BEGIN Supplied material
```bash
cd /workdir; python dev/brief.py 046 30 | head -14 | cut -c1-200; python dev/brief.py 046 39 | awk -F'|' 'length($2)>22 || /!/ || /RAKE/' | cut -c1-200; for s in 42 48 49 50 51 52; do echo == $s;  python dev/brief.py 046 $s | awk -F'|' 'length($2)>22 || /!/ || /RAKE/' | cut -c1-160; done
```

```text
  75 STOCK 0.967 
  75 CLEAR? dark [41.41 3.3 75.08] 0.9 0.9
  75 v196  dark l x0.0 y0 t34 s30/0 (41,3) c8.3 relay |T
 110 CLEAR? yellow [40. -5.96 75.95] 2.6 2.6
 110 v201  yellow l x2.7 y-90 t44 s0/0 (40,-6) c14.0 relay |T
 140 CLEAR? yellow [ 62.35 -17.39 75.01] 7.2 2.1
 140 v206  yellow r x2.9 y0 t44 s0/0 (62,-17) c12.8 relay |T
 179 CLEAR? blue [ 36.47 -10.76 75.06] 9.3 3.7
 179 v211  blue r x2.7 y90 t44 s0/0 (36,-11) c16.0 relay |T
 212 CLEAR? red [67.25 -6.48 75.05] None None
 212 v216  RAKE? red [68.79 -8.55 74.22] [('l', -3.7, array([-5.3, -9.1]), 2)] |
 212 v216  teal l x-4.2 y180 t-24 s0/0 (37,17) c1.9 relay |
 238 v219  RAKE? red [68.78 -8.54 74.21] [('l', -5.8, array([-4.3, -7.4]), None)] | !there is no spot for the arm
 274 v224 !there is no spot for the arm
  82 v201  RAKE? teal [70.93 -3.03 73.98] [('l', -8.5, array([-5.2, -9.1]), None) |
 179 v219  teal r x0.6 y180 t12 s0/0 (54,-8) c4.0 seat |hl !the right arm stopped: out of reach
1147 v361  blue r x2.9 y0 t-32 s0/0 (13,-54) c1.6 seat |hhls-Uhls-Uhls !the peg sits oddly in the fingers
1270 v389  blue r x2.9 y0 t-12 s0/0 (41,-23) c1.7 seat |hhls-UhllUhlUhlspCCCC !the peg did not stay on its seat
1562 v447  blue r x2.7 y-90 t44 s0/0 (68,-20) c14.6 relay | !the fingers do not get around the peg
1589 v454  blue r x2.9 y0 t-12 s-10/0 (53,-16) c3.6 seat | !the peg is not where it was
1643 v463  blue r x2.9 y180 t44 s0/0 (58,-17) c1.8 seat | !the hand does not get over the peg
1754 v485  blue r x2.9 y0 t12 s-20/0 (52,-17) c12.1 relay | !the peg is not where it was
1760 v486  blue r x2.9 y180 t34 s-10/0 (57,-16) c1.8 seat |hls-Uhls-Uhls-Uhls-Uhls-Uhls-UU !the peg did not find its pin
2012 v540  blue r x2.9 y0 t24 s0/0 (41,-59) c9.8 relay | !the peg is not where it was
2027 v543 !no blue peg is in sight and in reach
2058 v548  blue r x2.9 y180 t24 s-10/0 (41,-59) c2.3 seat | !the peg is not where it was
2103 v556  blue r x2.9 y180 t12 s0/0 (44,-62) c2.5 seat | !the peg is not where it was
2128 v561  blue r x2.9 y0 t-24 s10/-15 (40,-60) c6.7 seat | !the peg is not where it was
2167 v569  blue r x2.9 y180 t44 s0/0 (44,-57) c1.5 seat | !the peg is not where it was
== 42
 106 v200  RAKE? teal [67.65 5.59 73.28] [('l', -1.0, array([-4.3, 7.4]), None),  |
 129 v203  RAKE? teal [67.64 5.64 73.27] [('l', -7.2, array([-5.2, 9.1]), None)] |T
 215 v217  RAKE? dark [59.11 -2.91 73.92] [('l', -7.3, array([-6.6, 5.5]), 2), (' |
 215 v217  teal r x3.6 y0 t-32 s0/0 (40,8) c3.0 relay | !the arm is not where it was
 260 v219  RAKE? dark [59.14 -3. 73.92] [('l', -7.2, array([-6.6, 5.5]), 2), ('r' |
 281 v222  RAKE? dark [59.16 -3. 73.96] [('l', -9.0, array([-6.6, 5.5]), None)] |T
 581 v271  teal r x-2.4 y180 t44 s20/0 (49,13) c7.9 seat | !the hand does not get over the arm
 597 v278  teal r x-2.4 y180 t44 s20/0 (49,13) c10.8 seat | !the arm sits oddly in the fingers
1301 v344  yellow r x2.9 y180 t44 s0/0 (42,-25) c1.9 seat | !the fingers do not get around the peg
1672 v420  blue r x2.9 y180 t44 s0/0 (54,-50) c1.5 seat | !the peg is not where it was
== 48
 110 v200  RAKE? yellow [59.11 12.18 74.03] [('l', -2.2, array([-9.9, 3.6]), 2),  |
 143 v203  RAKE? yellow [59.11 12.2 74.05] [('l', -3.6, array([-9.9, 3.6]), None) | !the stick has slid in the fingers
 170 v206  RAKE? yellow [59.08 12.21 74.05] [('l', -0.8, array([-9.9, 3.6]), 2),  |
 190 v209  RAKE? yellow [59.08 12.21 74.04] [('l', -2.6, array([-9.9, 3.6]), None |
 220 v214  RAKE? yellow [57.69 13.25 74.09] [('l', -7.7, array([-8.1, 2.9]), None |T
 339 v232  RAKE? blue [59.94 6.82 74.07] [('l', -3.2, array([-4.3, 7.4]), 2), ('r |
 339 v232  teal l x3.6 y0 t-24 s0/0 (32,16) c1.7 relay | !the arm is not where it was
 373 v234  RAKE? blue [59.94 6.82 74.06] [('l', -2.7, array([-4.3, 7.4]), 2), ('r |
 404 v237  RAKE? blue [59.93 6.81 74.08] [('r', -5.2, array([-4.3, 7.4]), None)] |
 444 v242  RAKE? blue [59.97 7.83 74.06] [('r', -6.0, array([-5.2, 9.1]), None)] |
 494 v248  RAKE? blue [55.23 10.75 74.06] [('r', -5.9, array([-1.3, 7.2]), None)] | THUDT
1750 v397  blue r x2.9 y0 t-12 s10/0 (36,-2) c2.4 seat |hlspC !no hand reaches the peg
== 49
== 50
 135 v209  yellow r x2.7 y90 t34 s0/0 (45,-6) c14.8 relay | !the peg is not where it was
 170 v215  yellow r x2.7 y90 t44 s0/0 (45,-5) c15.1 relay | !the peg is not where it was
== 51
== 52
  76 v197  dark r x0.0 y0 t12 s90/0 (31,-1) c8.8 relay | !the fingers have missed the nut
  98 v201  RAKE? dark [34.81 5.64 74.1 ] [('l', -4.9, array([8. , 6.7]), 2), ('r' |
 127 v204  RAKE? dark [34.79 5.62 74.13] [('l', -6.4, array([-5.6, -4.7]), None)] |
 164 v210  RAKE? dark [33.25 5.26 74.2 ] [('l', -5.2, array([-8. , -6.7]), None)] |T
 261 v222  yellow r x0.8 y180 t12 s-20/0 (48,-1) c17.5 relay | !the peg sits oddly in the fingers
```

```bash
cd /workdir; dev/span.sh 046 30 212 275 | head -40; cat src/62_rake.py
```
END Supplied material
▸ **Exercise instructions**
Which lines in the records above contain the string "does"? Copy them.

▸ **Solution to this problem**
1643 v463  blue r x2.9 y180 t44 s0/0 (58,-17) c1.8 seat | !the hand does not get over the peg
 581 v271  teal r x-2.4 y180 t44 s20/0 (49,13) c7.9 seat | !the hand does not get over the arm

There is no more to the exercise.